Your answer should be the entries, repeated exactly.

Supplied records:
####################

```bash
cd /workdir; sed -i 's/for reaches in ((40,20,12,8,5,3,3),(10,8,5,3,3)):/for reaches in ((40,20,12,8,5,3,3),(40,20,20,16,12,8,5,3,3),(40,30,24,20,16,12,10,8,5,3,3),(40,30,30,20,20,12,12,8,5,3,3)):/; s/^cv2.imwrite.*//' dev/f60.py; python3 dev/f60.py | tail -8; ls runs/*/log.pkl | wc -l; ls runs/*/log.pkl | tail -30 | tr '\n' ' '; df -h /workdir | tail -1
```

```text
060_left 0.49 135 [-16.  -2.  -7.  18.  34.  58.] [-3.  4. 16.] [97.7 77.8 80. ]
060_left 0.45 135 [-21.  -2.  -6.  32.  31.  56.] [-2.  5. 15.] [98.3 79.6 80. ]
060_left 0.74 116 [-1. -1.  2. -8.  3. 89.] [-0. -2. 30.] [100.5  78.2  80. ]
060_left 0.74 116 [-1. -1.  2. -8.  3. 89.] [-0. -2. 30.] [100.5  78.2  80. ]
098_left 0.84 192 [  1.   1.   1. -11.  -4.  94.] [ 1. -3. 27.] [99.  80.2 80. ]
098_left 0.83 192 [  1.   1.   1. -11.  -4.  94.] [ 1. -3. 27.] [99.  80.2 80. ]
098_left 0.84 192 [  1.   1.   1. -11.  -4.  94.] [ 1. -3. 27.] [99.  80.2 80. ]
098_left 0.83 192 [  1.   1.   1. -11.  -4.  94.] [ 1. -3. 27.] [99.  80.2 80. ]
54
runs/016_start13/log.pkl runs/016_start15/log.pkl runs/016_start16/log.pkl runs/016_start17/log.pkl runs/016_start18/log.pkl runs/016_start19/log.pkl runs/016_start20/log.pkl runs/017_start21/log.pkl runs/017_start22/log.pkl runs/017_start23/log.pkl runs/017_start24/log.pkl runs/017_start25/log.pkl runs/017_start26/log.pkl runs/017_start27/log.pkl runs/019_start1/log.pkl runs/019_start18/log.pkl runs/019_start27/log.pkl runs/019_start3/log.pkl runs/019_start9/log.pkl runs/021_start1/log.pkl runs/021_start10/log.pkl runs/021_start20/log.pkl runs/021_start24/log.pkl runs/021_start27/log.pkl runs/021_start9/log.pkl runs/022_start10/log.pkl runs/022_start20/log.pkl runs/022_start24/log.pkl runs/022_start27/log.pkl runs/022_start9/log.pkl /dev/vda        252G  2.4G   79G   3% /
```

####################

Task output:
```bash
cd /workdir; sed -i 's/for reaches in ((40,20,12,8,5,3,3),(10,8,5,3,3)):/for reaches in ((40,20,12,8,5,3,3),(40,20,20,16,12,8,5,3,3),(40,30,24,20,16,12,10,8,5,3,3),(40,30,30,20,20,12,12,8,5,3,3)):/; s/^cv2.imwrite.*//' dev/f60.py; python3 dev/f60.py | tail -8; ls runs/*/log.pkl | wc -l; ls runs/*/log.pkl | tail -30 | tr '\n' ' '; df -h /workdir | tail -1
```

```text
060_left 0.49 135 [-16.  -2.  -7.  18.  34.  58.] [-3.  4. 16.] [97.7 77.8 80. ]
060_left 0.45 135 [-21.  -2.  -6.  32.  31.  56.] [-2.  5. 15.] [98.3 79.6 80. ]
060_left 0.74 116 [-1. -1.  2. -8.  3. 89.] [-0. -2. 30.] [100.5  78.2  80. ]
060_left 0.74 116 [-1. -1.  2. -8.  3. 89.] [-0. -2. 30.] [100.5  78.2  80. ]
098_left 0.84 192 [  1.   1.   1. -11.  -4.  94.] [ 1. -3. 27.] [99.  80.2 80. ]
098_left 0.83 192 [  1.   1.   1. -11.  -4.  94.] [ 1. -3. 27.] [99.  80.2 80. ]
098_left 0.84 192 [  1.   1.   1. -11.  -4.  94.] [ 1. -3. 27.] [99.  80.2 80. ]
098_left 0.83 192 [  1.   1.   1. -11.  -4.  94.] [ 1. -3. 27.] [99.  80.2 80. ]
54
runs/016_start13/log.pkl runs/016_start15/log.pkl runs/016_start16/log.pkl runs/016_start17/log.pkl runs/016_start18/log.pkl runs/016_start19/log.pkl runs/016_start20/log.pkl runs/017_start21/log.pkl runs/017_start22/log.pkl runs/017_start23/log.pkl runs/017_start24/log.pkl runs/017_start25/log.pkl runs/017_start26/log.pkl runs/017_start27/log.pkl runs/019_start1/log.pkl runs/019_start18/log.pkl runs/019_start27/log.pkl runs/019_start3/log.pkl runs/019_start9/log.pkl runs/021_start1/log.pkl runs/021_start10/log.pkl runs/021_start20/log.pkl runs/021_start24/log.pkl runs/021_start27/log.pkl runs/021_start9/log.pkl runs/022_start10/log.pkl runs/022_start20/log.pkl runs/022_start24/log.pkl runs/022_start27/log.pkl runs/022_start9/log.pkl /dev/vda        252G  2.4G   79G   3% /
```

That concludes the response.